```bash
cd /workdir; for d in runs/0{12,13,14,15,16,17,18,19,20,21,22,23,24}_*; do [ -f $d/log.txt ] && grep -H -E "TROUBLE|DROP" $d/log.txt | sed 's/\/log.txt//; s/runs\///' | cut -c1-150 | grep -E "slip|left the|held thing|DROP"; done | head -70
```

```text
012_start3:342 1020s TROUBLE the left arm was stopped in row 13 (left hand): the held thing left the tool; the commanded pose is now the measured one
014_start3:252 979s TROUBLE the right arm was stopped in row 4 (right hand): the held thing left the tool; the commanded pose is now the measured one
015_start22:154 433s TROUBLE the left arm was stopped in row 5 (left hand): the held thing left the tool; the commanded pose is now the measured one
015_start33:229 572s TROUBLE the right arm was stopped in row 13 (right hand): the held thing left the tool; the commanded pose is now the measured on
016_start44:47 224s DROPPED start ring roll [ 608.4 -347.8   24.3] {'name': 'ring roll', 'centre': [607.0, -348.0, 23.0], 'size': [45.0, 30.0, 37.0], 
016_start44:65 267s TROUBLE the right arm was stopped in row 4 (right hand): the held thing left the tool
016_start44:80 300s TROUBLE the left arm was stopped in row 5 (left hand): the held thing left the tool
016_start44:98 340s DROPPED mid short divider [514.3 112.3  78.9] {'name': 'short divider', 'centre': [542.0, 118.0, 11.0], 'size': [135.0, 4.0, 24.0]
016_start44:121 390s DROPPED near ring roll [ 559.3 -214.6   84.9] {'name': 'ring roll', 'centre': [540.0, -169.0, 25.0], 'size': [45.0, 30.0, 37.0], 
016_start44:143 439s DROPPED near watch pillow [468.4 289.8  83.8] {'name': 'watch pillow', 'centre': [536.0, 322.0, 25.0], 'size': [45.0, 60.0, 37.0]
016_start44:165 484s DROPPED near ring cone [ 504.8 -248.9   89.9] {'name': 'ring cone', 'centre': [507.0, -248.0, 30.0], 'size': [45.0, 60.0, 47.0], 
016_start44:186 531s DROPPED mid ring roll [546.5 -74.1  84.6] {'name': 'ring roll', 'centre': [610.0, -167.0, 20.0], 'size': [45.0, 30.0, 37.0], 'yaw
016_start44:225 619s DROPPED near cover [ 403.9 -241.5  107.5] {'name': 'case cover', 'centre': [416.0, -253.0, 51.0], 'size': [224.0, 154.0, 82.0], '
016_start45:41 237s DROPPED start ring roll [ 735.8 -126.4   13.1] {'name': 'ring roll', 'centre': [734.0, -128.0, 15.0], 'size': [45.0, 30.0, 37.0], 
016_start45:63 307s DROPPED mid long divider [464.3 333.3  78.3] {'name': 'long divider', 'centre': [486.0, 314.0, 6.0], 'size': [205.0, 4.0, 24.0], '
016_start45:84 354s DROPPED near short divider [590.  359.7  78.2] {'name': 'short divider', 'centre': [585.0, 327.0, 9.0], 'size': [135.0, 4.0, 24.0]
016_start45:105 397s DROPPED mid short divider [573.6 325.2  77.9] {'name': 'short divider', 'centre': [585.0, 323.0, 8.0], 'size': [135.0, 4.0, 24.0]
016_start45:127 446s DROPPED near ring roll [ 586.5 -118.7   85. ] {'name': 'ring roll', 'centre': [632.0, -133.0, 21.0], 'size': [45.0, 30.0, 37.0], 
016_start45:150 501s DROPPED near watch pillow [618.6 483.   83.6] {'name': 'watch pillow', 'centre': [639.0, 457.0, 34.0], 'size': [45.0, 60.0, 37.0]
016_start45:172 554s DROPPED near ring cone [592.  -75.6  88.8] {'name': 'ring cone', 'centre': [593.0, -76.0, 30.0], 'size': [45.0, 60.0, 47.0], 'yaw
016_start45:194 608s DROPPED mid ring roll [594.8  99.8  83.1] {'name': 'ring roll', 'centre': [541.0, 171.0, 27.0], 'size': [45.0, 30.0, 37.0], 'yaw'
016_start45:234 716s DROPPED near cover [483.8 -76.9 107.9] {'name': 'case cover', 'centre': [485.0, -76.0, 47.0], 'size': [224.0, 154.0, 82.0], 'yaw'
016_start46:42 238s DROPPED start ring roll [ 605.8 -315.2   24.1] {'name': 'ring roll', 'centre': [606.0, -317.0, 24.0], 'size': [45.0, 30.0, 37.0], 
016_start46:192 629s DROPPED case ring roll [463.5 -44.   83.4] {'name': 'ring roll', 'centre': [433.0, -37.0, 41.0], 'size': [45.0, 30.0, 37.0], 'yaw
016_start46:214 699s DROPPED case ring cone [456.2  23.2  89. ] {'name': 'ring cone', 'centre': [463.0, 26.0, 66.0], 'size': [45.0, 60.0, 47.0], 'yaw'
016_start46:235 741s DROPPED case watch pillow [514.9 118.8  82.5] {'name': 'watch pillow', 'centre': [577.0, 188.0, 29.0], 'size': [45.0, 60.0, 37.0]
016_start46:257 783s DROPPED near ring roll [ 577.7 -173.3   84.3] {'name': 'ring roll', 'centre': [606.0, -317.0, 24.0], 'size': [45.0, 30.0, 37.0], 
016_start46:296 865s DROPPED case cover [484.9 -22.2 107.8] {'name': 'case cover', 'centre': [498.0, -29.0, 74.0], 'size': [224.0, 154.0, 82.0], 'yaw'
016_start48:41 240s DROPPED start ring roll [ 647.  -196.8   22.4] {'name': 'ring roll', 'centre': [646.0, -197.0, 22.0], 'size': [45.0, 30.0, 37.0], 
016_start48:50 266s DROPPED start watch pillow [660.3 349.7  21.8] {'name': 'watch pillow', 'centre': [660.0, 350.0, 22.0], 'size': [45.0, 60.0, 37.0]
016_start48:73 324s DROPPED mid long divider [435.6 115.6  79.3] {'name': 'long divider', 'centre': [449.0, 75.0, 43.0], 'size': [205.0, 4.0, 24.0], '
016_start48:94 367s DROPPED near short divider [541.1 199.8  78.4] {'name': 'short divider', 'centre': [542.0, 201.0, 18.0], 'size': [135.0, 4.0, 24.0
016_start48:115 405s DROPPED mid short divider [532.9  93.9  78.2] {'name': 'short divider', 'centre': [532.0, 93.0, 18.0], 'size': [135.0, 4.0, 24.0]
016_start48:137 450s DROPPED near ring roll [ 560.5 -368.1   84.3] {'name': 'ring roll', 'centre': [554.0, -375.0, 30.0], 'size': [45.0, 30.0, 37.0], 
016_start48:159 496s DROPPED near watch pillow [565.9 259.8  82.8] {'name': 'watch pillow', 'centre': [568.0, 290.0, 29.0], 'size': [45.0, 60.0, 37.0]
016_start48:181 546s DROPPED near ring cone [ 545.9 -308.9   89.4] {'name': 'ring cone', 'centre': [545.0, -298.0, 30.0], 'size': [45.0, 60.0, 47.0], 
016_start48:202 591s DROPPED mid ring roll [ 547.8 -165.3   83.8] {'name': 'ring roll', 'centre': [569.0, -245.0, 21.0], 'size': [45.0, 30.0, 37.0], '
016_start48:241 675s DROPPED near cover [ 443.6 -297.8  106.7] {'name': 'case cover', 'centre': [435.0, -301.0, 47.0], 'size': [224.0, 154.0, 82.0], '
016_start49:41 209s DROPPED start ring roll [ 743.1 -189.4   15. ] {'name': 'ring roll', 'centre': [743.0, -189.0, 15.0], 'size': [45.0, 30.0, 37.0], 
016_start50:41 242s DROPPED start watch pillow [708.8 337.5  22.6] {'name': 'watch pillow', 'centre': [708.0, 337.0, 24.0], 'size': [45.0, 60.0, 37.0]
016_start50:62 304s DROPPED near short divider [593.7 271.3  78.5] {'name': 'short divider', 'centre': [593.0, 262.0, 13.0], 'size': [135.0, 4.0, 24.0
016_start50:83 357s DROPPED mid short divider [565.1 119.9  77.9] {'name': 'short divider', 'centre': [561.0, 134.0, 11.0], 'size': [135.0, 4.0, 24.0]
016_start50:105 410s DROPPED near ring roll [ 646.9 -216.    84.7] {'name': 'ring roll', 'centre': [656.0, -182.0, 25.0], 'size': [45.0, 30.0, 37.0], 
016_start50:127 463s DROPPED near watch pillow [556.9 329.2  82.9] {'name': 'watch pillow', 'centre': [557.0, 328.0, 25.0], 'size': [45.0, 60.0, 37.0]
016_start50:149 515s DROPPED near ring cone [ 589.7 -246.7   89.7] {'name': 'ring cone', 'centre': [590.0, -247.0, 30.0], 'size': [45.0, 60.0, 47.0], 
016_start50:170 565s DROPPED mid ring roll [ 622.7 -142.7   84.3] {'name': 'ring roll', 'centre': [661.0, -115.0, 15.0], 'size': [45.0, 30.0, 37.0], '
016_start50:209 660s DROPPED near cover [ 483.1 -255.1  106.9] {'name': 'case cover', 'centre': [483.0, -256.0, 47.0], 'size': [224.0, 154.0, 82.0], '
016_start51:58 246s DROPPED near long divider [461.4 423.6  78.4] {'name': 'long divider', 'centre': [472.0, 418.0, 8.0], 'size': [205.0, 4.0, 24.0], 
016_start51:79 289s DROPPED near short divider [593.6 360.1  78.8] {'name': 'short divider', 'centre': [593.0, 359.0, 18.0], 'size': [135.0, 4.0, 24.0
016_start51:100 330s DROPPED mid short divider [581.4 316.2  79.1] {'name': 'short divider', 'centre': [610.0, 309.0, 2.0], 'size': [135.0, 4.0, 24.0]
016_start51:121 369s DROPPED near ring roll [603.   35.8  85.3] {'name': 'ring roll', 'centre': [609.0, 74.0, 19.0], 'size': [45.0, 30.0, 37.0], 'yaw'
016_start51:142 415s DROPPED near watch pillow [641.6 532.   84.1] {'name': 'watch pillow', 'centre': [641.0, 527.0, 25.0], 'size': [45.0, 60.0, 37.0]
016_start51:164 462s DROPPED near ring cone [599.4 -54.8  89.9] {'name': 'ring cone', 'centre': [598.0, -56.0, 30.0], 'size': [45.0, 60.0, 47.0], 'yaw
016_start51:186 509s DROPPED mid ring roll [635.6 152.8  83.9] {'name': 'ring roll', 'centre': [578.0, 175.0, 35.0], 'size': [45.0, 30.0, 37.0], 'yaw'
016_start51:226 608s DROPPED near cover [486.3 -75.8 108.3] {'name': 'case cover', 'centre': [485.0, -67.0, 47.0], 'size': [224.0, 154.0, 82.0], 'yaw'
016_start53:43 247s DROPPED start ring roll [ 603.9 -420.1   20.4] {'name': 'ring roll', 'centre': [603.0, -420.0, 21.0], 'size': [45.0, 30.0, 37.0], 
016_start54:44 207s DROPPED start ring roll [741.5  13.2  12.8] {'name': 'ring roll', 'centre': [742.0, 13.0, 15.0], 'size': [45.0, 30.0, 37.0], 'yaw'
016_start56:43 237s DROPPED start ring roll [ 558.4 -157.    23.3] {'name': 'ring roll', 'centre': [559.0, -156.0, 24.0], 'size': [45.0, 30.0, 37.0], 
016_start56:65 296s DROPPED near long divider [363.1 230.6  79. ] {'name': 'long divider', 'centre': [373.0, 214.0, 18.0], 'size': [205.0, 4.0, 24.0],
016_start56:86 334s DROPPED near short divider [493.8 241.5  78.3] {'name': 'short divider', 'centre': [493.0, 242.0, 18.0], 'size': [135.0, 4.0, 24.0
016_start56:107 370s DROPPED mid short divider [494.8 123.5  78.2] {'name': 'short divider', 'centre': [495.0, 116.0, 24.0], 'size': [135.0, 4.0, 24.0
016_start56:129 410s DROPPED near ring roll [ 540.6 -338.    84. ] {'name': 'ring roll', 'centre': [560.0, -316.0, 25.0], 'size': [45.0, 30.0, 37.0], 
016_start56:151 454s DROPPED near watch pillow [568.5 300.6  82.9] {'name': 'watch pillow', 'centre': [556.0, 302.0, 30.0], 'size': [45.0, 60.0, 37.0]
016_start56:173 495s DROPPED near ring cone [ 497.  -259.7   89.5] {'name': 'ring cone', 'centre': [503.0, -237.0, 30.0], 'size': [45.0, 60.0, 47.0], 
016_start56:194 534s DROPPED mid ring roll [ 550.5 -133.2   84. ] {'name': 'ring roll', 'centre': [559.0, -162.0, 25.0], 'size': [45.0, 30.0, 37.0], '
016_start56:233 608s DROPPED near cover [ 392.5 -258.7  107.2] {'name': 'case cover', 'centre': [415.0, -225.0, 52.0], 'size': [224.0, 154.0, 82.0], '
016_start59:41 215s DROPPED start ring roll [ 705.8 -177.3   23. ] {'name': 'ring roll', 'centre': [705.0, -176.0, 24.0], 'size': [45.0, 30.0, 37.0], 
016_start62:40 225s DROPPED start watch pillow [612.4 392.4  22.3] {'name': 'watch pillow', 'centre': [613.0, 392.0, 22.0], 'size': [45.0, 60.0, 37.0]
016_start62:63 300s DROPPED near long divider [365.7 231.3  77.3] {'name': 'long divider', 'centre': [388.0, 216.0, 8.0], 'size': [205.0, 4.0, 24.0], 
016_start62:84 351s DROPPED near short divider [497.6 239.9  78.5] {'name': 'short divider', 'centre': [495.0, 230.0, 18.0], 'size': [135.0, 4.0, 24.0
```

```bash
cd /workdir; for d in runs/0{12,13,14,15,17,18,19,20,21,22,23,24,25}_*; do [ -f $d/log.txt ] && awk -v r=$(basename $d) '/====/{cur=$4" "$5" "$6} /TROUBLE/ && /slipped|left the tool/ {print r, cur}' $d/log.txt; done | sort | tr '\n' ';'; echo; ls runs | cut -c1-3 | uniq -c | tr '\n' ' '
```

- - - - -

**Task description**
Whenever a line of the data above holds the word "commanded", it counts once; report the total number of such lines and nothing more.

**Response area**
4